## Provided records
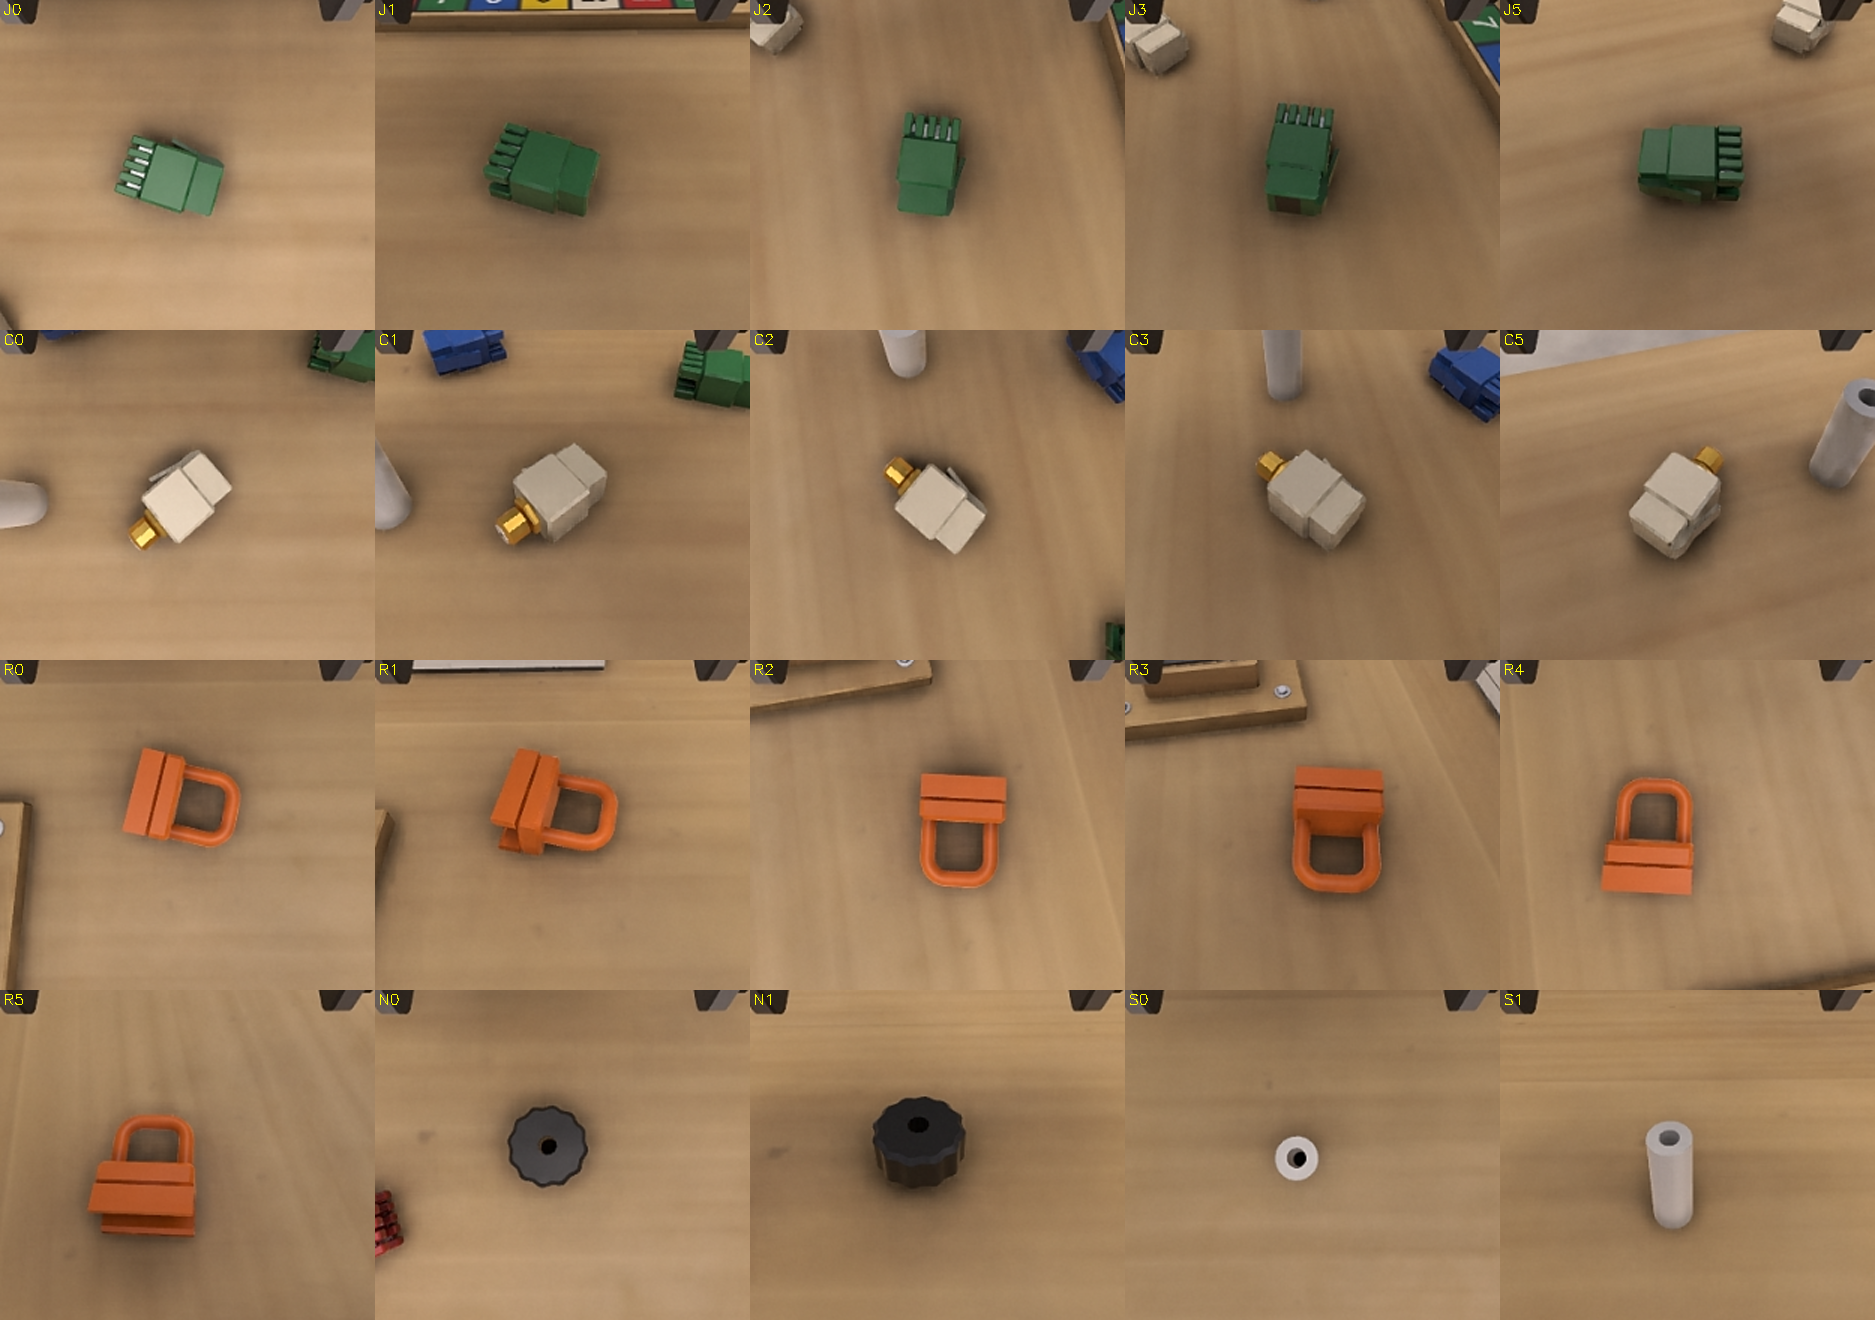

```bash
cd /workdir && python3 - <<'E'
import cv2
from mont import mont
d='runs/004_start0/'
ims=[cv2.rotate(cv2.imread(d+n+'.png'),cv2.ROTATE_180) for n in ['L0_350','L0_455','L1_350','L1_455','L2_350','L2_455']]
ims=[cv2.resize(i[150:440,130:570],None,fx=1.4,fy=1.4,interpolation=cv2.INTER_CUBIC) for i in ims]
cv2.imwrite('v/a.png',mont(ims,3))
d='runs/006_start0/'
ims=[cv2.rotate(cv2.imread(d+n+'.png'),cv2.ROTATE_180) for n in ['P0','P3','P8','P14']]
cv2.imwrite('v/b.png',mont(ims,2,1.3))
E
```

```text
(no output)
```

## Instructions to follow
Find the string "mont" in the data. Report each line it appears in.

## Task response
from mont import mont
cv2.imwrite('v/a.png',mont(ims,3))
cv2.imwrite('v/b.png',mont(ims,2,1.3))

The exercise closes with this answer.